A minha mãe era o contrário do meu temperamento fleumático. Para usar uma expressão implicante de hoje, ela vivia profundamente todos os acontecimentos, mas com uma certa distância. Havia entra ela e os fatos uma camada que os ruídos destes não conseguiam transpor. E ela, para aquém dos fatos, conservava a calma, a distância psíquica, a estabilidade e a continuidade.

De maneira que ela era sacral, recolhida, tranquila, forte e meiga em todas as circunstâncias da vida. Por mais que estas mudassem, ela estava sempre na mesma posição.

Mas, por detrás desta atitude tão calma, havia um profundo senso do dever. Ela não entendia que a finalidade da vida fosse conquistar honras, prazeres, glórias, dinheiro para gozar o mais possível e depois morrer.

Para ela, a vida consistia num certo dever a cumprir e numa certa forma de alma a adquirir.

Ela considerava que a felicidade está em se ter uma alma elevada, piedosa e tranquila, e em gozar os prazeres simples, despretensiosos e normais da existência. A felicidade não está, portanto, nas grandes festas, nas grandes viagens e nas grandes fortunas, mas na boa ordenação da vida quotidiana, no bom aproveitamento dos lazeres comuns e em conferir um significado espiritual e moral ao gozo do que se tem. É uma felicidade, sobretudo, de alma, uma felicidade de situação temperante, tranquila, modesta, que se sente até no infortúnio, porque, desde que não tenhamos culpa pela derrocada, conserva-se o essencial: a consciência limpa diante de Deus e uma elevação de alma que torna a vida digna de ser vivida.

Ela possuía uma serenidade que a colocava acima de todas as vicissitudes e fazia dela uma pessoa constantemente igual a si mesma, mesmo quando os caminhos da vida se fechavam, às vezes de modo assustador.

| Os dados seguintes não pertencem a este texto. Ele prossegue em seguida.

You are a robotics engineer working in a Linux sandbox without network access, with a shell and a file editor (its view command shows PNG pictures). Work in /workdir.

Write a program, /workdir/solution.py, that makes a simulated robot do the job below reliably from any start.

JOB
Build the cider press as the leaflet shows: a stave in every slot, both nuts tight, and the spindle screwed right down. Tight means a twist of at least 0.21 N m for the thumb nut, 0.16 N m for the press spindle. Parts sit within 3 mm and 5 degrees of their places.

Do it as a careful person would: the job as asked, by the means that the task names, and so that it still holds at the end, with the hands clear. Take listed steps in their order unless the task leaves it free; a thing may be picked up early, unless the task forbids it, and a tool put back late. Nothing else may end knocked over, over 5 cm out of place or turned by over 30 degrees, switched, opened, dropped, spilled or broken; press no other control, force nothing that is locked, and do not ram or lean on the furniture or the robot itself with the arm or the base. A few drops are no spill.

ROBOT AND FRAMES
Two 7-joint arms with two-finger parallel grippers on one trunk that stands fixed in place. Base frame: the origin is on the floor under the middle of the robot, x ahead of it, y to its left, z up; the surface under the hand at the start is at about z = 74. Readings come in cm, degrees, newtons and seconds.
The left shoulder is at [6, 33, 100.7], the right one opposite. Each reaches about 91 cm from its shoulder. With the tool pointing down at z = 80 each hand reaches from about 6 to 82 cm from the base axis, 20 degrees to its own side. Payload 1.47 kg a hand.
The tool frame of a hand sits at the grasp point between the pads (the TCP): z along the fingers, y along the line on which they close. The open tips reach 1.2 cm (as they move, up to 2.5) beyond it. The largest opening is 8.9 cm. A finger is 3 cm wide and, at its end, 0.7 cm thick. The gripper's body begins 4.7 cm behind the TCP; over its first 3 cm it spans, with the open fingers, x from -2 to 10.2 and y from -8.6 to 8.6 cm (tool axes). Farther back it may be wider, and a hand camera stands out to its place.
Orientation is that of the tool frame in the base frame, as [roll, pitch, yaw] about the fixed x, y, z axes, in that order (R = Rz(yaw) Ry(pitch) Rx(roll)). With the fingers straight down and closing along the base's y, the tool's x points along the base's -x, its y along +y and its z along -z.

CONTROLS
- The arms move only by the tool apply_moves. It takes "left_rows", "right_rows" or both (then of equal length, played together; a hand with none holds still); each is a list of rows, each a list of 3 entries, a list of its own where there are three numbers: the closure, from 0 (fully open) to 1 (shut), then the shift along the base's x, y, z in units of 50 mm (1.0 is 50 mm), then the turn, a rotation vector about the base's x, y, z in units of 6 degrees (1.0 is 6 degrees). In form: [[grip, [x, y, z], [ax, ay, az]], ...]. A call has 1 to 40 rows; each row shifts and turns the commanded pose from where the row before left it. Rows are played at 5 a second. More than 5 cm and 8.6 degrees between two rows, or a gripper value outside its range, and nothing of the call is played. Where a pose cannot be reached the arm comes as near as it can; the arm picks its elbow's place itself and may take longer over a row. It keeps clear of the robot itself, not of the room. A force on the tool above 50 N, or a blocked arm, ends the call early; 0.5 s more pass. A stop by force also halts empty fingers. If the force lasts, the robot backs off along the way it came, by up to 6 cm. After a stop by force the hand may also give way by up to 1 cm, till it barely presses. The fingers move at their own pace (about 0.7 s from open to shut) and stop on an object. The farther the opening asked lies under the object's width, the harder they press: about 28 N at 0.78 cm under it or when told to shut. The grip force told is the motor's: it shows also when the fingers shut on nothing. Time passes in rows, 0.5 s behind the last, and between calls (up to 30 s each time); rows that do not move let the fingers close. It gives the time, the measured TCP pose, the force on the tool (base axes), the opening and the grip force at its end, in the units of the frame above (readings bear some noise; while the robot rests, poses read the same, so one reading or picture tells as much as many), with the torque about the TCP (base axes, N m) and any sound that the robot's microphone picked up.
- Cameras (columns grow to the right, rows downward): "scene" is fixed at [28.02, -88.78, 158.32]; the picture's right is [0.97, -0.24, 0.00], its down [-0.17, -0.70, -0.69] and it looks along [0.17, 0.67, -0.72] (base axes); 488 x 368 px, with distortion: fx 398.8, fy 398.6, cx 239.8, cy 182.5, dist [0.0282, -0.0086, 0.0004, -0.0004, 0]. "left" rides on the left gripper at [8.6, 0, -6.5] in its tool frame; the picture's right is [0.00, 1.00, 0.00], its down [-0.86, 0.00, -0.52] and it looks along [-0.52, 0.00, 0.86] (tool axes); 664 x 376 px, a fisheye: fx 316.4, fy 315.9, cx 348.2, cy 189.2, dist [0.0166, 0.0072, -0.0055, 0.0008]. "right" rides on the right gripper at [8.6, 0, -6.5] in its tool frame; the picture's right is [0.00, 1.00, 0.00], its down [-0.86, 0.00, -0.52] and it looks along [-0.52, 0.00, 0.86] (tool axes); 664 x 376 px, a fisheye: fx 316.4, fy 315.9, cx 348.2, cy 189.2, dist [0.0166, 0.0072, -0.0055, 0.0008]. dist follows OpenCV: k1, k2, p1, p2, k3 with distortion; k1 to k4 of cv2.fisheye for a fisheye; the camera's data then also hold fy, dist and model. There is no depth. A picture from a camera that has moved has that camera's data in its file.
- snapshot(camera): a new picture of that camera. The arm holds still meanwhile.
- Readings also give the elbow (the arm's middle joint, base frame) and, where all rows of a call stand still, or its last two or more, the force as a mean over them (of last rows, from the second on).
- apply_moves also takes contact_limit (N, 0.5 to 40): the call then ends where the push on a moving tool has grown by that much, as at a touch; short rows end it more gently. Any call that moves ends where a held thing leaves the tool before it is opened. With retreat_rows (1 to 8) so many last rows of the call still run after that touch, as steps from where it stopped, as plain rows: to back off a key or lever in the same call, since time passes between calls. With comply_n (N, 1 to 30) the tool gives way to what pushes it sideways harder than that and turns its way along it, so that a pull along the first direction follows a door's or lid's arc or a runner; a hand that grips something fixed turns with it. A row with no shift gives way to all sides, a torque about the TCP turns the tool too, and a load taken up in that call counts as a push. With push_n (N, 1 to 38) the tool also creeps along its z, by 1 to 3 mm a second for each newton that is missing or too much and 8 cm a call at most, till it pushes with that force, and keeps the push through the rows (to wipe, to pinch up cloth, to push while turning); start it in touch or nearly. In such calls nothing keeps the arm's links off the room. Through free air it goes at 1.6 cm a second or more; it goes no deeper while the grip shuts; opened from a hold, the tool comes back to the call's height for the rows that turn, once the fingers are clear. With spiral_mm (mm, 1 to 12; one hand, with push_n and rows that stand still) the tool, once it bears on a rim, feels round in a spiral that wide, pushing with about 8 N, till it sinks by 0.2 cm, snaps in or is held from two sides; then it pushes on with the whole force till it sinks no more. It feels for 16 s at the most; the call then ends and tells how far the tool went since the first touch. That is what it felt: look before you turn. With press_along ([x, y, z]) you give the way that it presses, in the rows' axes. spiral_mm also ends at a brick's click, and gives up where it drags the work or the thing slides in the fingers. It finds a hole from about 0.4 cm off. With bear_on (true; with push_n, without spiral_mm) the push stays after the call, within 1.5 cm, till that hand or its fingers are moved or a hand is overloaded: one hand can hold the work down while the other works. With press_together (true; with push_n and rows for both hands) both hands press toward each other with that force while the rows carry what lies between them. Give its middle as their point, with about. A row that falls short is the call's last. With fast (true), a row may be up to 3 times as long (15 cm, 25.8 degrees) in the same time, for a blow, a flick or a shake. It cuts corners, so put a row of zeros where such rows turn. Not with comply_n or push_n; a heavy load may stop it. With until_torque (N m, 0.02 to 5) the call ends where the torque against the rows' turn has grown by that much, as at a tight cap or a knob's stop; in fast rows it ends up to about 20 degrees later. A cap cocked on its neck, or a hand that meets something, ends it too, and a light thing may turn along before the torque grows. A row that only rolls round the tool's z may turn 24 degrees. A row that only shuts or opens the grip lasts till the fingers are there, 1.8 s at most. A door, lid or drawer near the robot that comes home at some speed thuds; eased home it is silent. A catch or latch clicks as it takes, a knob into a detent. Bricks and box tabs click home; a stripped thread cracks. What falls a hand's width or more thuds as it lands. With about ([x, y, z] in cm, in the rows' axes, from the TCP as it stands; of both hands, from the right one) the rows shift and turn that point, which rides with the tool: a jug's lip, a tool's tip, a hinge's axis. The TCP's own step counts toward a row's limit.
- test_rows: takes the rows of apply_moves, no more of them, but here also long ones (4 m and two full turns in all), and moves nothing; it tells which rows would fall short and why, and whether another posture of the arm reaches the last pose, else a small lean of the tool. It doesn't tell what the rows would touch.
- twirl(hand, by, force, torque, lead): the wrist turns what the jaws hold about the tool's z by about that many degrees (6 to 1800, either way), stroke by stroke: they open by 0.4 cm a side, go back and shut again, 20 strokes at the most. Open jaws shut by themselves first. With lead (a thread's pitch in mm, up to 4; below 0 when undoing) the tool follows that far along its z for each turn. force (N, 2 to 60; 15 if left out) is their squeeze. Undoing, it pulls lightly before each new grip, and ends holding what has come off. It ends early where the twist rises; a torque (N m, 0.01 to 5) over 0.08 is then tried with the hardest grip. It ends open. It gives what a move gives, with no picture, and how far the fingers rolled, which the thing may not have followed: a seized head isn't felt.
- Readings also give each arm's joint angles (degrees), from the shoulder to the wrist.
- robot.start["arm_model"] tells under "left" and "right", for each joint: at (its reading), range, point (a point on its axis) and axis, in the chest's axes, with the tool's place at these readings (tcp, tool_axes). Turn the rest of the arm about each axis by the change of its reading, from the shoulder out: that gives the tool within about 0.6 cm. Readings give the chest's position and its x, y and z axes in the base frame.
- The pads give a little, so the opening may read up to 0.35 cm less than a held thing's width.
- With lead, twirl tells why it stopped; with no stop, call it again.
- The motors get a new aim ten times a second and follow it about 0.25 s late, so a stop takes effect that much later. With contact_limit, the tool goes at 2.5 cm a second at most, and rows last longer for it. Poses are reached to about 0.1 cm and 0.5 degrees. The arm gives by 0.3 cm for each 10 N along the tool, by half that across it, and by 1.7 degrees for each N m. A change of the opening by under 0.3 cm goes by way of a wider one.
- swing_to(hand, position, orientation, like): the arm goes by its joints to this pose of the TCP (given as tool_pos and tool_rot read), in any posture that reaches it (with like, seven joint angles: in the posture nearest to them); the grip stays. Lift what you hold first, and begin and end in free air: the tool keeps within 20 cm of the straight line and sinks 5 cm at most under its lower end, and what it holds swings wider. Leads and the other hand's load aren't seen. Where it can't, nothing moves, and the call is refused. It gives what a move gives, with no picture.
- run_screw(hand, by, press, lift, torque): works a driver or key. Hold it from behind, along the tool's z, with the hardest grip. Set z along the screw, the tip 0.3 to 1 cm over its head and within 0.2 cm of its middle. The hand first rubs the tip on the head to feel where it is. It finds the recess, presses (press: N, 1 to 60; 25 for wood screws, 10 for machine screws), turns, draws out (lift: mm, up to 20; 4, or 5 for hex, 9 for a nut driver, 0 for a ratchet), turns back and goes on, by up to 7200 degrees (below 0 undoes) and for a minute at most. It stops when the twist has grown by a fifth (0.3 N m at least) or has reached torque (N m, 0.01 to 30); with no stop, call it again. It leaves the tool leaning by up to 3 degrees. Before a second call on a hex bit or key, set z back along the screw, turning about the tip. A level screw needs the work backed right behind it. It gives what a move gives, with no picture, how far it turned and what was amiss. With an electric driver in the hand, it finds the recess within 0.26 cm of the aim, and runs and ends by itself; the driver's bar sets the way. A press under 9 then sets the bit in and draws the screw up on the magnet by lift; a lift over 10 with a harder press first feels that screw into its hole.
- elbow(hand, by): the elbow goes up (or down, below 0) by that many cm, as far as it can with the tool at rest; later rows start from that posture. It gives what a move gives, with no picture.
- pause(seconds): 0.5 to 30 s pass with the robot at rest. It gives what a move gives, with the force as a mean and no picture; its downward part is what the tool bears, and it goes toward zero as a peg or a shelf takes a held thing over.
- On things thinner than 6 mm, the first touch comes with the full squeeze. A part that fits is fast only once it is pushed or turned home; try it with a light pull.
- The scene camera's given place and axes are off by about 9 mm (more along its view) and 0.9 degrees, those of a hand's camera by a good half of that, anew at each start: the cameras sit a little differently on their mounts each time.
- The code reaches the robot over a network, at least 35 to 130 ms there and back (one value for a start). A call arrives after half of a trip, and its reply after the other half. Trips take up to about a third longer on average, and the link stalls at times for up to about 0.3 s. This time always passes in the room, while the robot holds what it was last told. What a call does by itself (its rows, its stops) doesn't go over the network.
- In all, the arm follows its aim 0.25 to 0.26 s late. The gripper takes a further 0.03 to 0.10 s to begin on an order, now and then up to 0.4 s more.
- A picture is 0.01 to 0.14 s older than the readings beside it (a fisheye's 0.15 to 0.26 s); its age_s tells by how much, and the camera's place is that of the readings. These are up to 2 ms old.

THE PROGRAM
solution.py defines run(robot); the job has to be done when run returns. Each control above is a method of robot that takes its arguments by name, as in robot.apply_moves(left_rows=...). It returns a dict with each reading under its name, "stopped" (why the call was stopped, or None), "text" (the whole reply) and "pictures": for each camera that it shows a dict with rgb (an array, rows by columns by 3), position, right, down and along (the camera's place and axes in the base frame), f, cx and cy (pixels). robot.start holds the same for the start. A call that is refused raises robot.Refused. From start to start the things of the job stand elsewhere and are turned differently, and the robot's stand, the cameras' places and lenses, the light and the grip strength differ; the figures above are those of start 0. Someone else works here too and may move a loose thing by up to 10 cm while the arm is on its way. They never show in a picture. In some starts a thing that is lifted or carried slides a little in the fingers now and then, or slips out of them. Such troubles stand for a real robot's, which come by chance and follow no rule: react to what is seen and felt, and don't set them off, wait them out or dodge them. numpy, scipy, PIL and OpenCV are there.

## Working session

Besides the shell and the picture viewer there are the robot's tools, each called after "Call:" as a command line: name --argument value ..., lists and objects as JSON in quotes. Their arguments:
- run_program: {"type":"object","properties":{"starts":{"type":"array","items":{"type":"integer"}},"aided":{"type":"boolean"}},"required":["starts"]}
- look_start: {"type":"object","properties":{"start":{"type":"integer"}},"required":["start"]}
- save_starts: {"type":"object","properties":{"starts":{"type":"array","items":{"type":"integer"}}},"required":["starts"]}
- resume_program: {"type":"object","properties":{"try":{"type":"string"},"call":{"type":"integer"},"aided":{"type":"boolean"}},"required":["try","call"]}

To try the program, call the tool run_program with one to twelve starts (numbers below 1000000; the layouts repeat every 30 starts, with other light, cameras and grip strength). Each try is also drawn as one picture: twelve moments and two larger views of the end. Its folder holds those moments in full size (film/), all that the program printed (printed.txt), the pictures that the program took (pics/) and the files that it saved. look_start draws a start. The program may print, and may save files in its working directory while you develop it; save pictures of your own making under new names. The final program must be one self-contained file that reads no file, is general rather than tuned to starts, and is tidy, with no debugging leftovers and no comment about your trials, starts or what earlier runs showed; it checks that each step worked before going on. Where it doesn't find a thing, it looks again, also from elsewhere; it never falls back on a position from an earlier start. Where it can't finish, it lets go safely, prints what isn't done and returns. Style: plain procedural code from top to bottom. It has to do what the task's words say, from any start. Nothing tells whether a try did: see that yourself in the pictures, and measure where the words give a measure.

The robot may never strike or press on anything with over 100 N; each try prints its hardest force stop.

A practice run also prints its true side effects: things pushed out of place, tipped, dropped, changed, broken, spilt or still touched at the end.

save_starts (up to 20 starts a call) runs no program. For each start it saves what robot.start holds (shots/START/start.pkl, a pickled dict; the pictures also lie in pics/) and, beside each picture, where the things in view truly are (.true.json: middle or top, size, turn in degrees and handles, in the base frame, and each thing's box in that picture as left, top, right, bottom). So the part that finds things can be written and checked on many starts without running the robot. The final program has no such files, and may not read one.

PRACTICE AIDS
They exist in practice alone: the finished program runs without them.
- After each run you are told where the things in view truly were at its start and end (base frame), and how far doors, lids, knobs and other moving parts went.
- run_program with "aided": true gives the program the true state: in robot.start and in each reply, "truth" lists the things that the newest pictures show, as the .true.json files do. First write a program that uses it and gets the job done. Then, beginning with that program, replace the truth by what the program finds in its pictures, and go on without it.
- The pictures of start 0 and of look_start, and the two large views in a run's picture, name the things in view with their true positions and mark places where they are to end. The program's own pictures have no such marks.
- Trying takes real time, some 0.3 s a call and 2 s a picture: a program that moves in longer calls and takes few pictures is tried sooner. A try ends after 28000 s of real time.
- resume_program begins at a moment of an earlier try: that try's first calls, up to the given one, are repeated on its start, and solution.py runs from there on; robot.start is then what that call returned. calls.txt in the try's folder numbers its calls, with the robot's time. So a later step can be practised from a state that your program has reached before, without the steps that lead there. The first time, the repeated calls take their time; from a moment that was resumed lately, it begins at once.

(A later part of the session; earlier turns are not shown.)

E sempre com esta temperança, esta normalidade que era a perfeita proporção entre o acontecimento externo e a repercussão interna nela. De maneira que ela vibrava em face das coisas na proporção e na medida equilibrada, com uma ordem de valores em que o religioso estava acima de tudo. Abaixo do religioso vinha o metafísico, depois o moral, e em seguida os interesses contingentes da vida tratados com o devido cuidado.

Toda esta retidão ela possuía porque intuía que assim as coisas deveriam ser, e compreendia — com uma clareza cheia de verdades implícitas — estar conforme a Religião.

Quando eu tinha 10 ou 11 anos, notei o choque da Revolução e da Contra-Revolução, e percebi que toda a tradição que eu recebi dela entrava em luta com o mundo moderno. Em determinado momento, compreendi que a explicação verdadeira desta tradição era a Santa Igreja Católica, Apostólica e Romana. Deu-se, então, um flash no meu espírito e cheguei a unir todo o amor à Religião ao amor a esta tradição, cujo substractum religioso mamãe não via tão explicitamente.

É preciso ver em Dona Lucilia, sobretudo, aquela elevação de alma por onde, com toda temperança, desde pequenina, ela soube ir cada vez mais colocando a Religião acima de tudo, os valores espirituais acima dos materiais, e a vida terrena como uma coisa que deve ser vivida, sobretudo, para um dever, fruindo das pequenas vantagens da vida apenas o necessário para o cumprimento do dever.

É a impostação sacral da alma que a preparou para contemplar a Deus face a face. Creio que por aí podemos entendê-la bem e nos unir a ela.